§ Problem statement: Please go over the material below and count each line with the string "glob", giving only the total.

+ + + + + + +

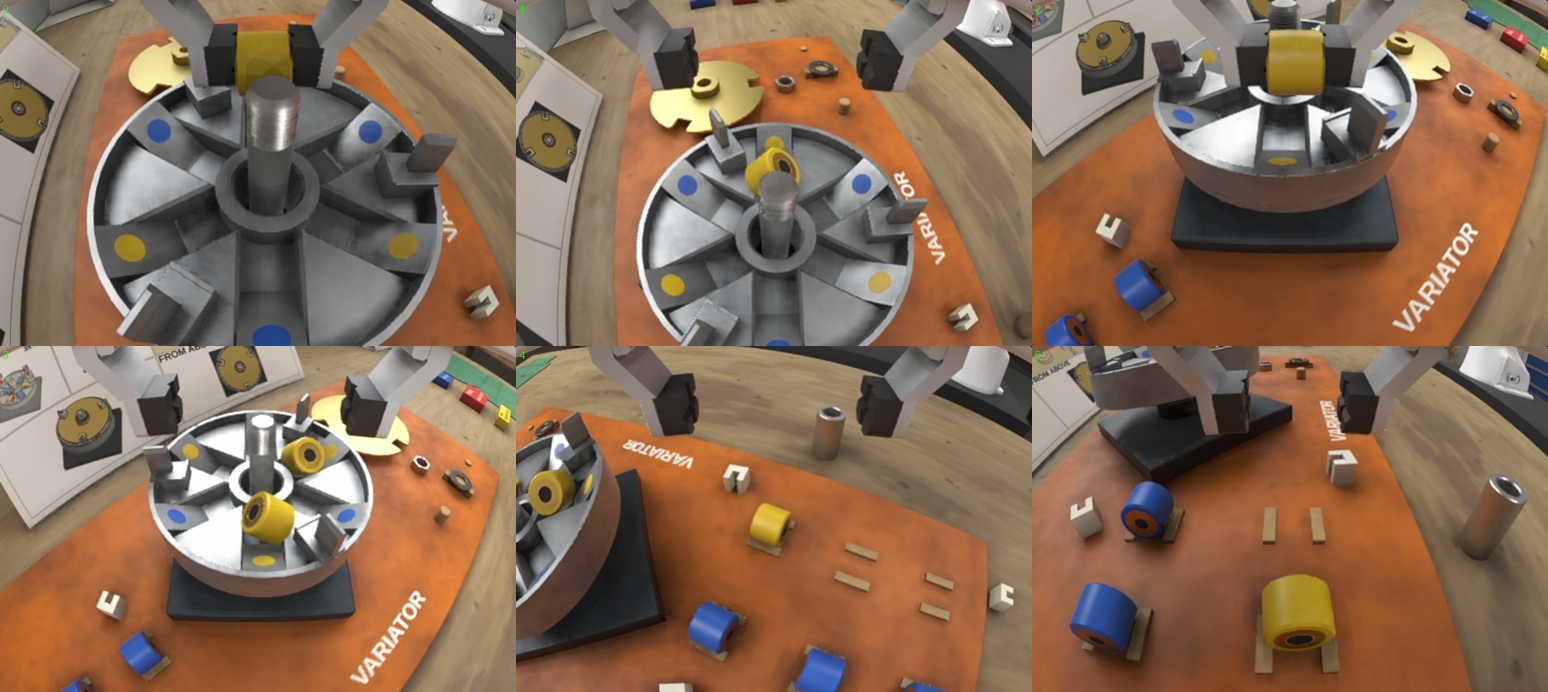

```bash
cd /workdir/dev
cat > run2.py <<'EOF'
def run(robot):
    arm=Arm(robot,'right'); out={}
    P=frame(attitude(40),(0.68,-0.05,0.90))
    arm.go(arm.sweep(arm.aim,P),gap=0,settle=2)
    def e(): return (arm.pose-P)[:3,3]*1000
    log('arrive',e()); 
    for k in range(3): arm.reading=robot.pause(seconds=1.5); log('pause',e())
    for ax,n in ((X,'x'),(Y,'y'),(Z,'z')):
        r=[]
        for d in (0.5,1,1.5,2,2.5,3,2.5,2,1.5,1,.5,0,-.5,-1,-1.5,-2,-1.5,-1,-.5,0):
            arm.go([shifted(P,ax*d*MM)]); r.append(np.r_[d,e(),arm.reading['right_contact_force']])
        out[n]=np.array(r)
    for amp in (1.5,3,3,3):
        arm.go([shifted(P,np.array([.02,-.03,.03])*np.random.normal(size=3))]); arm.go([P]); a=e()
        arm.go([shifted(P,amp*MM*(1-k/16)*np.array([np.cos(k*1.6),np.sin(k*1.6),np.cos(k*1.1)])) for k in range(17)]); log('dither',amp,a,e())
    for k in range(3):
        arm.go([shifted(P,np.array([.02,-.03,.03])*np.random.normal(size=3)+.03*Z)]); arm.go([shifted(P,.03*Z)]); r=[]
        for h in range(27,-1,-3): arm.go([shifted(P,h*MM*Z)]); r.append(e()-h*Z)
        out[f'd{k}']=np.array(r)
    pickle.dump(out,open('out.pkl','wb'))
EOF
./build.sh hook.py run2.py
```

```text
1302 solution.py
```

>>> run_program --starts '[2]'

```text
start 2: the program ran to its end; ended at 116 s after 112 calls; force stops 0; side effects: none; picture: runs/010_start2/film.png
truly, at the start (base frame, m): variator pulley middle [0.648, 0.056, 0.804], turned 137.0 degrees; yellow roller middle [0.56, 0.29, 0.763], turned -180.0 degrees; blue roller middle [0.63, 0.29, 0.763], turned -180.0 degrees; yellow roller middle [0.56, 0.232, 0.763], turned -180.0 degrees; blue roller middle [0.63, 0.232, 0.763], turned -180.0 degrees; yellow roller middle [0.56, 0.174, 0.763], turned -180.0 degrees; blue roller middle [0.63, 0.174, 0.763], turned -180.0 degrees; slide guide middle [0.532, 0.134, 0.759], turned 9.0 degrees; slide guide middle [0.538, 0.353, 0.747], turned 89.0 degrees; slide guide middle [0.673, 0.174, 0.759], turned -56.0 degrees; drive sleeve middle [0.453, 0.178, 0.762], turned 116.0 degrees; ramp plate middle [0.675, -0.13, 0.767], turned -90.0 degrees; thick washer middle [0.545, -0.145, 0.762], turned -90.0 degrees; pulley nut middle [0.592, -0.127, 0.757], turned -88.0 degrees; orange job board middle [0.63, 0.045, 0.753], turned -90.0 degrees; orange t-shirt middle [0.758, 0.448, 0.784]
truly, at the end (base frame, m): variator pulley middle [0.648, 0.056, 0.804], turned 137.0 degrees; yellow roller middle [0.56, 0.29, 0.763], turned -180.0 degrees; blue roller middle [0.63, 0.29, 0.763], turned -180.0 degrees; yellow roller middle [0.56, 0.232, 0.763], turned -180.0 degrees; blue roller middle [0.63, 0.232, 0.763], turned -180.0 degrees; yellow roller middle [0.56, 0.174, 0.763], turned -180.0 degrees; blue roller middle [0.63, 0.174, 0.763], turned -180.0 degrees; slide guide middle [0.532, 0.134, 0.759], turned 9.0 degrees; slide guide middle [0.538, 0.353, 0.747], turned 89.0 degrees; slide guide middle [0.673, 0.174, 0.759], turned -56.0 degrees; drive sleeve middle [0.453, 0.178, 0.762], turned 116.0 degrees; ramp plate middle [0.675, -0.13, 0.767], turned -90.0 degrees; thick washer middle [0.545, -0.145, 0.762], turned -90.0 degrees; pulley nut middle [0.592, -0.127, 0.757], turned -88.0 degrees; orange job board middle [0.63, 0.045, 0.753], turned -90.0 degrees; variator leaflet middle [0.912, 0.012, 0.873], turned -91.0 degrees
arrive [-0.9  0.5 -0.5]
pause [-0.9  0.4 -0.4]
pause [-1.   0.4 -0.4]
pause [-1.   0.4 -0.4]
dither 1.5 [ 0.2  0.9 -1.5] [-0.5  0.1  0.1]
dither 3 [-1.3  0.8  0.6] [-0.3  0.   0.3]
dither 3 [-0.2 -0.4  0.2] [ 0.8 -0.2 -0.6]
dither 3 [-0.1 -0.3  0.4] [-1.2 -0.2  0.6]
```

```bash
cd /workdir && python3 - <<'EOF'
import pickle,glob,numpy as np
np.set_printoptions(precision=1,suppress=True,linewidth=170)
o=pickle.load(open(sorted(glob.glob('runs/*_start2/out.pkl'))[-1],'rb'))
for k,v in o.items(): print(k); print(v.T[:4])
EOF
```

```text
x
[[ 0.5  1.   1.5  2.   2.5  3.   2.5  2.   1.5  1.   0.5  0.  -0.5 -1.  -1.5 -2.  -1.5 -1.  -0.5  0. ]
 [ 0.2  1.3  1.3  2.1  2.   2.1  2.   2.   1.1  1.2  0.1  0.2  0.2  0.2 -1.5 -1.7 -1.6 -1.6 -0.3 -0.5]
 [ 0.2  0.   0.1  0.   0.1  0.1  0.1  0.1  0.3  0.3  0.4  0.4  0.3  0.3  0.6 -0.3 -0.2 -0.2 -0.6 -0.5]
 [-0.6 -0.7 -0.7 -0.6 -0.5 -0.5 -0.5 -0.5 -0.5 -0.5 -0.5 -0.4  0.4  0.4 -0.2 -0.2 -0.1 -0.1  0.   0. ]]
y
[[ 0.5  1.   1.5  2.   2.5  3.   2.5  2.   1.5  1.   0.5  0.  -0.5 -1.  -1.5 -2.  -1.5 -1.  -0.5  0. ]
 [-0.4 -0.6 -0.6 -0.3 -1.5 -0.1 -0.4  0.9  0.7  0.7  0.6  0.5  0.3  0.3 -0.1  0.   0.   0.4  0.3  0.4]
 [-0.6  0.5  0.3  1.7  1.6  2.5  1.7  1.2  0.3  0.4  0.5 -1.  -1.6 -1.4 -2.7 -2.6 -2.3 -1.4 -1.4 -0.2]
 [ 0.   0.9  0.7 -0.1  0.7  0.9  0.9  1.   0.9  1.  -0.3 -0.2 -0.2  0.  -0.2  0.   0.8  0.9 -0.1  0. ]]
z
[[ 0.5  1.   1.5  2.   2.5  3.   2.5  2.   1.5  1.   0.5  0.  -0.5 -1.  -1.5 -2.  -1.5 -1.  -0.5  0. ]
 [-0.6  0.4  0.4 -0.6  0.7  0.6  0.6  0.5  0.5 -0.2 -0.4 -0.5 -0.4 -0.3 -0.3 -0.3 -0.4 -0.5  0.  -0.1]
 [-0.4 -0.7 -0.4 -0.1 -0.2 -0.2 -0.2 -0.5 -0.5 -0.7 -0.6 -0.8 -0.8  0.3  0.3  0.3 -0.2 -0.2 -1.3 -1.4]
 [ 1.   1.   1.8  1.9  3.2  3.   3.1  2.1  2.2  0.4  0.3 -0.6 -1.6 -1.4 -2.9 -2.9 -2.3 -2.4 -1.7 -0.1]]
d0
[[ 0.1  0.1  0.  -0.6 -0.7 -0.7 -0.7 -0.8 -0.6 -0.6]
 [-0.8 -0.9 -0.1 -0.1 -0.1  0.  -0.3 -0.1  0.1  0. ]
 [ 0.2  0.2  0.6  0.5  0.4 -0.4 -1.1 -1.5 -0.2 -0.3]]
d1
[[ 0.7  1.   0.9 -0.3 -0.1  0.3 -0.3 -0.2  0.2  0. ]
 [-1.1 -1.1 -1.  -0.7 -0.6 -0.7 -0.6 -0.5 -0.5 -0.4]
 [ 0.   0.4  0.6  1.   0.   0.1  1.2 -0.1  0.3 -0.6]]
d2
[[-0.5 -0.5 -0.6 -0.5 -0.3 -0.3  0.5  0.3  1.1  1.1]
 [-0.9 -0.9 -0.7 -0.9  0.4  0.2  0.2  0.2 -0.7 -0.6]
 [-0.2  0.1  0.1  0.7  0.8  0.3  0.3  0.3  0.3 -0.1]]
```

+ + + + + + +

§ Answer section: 2